Trois questions à Manuel Celio Conceição

Employabilité des jeunes : Miraoui face au défi des fabriques de chômeurs

« La formation par alternance est plus nécessaire que jamais »
 
Manuel Celio Conceição, Professeur à l’Université d’Algarve au Portugal, a répondu à nos questions sur les défis liés à l’employabilité des jeunes à l’ère de la révolution numérique.

- Dans quelle mesure les Soft skills sont-ils utiles pour l’insertion professionnelle ?

- L’Université n’est plus une machine à fabriquer des salariés, c’est fini ! Il y a longtemps, les Universités formaient des gens pour exercer un certain métier et faire une certaine carrière. A mon avis, vu les changements de nos sociétés, les jeunes générations doivent être dotées des techniques d’analyse et des qualités personnelles qui peuvent leur permettre d’être plus innovantes dans leur façon d’exercer leurs métiers. Des compétences durables.


- A votre avis, comment l’Université doit-elle s’adapter ?

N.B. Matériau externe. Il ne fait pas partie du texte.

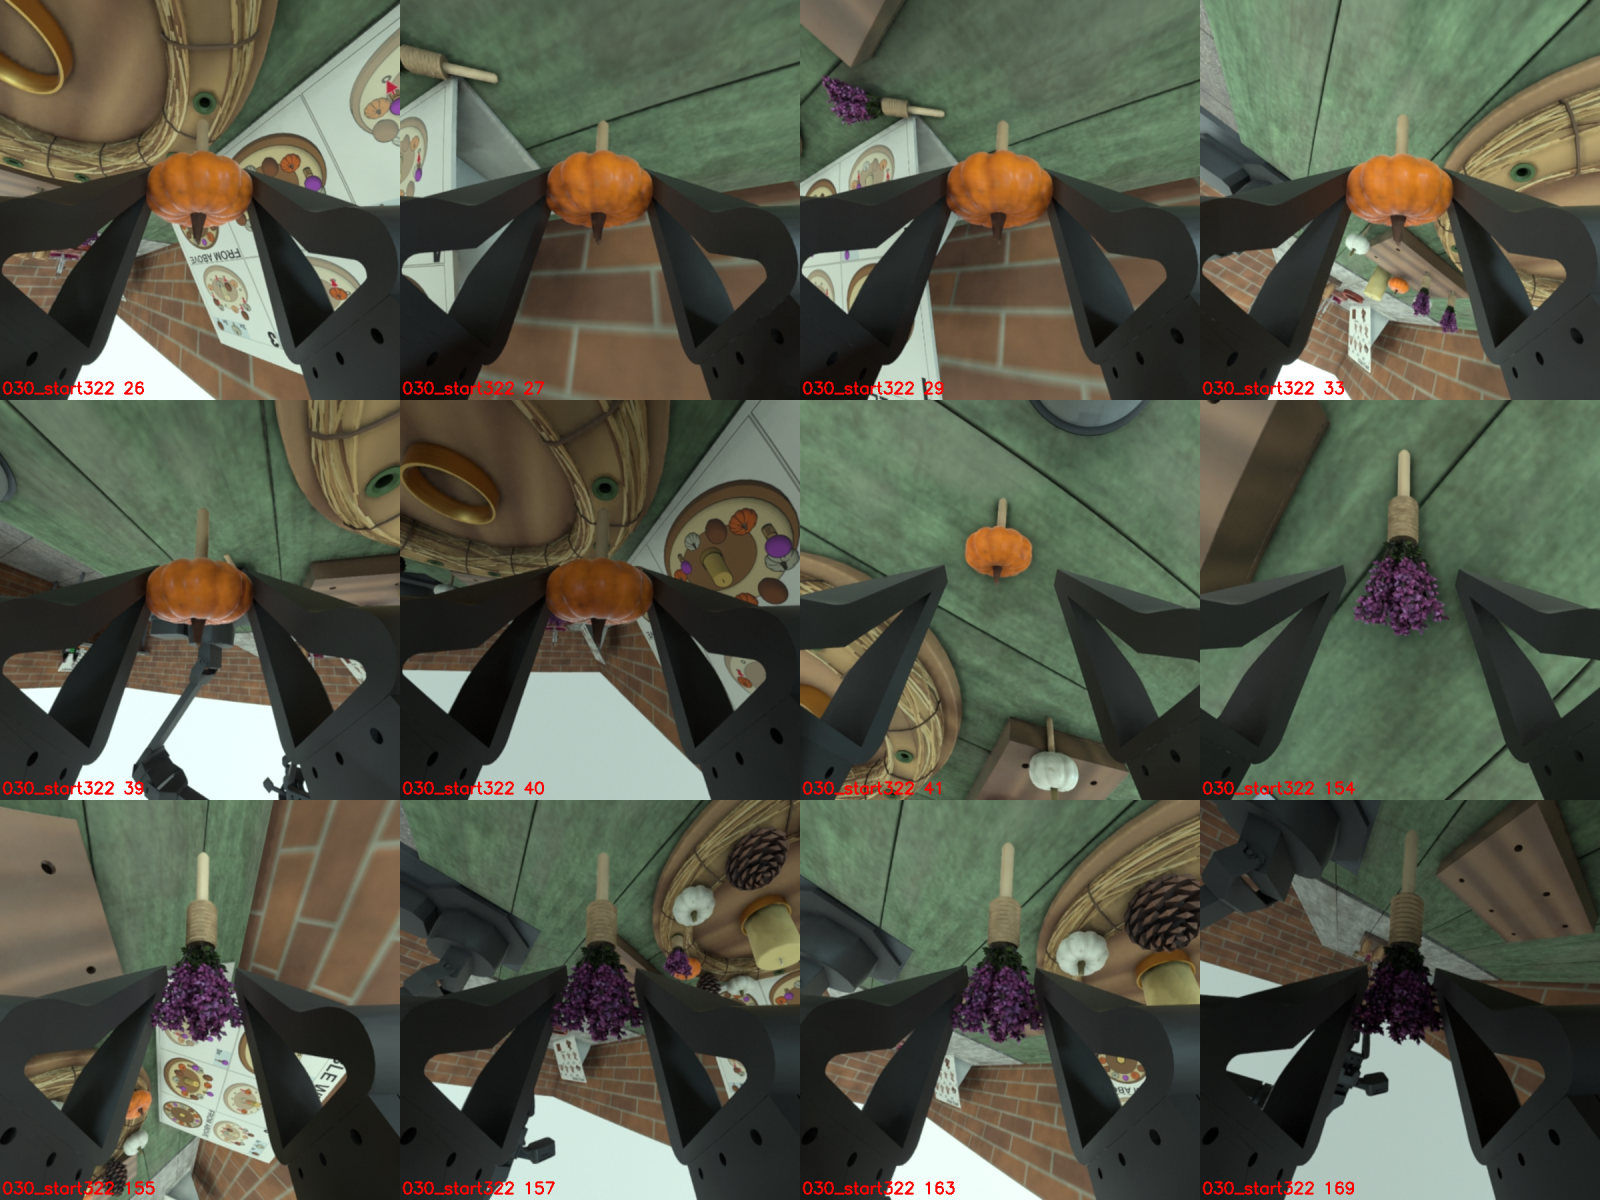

- Permettez-moi d’insister sur les vertus de la formation par alternance, qu’il est recommandé de généraliser le maximum possible sur l’ensemble des cursus quels qu’ils soient. L’objectif ici est de mieux rapprocher la formation du monde réel et aboutir à ce frottement entre les deux. En définitive, je trouve qu’il est temps de réaliser que nous ne pouvons plus former les futures générations comme les nôtres ont été formées. Les techniques et les connaissances progressent tellement vite !


- Comment la révolution numérique va-t-elle bouleverser la nature des métiers ?

- Les technologies sont là, nous sommes dans la quatrième révolution digitale, voire post-numérique, puisqu’on parle désormais de l’Université 4.0. Je suis persuadé qu’il faut tirer bénéfice des nouvelles technologies du numérique et chercher à créer de nouvelles formations pour de nouveaux métiers. J’insiste ici sur le renforcement de l’apprentissage des compétences numériques des étudiants qui doivent évidemment évoluer.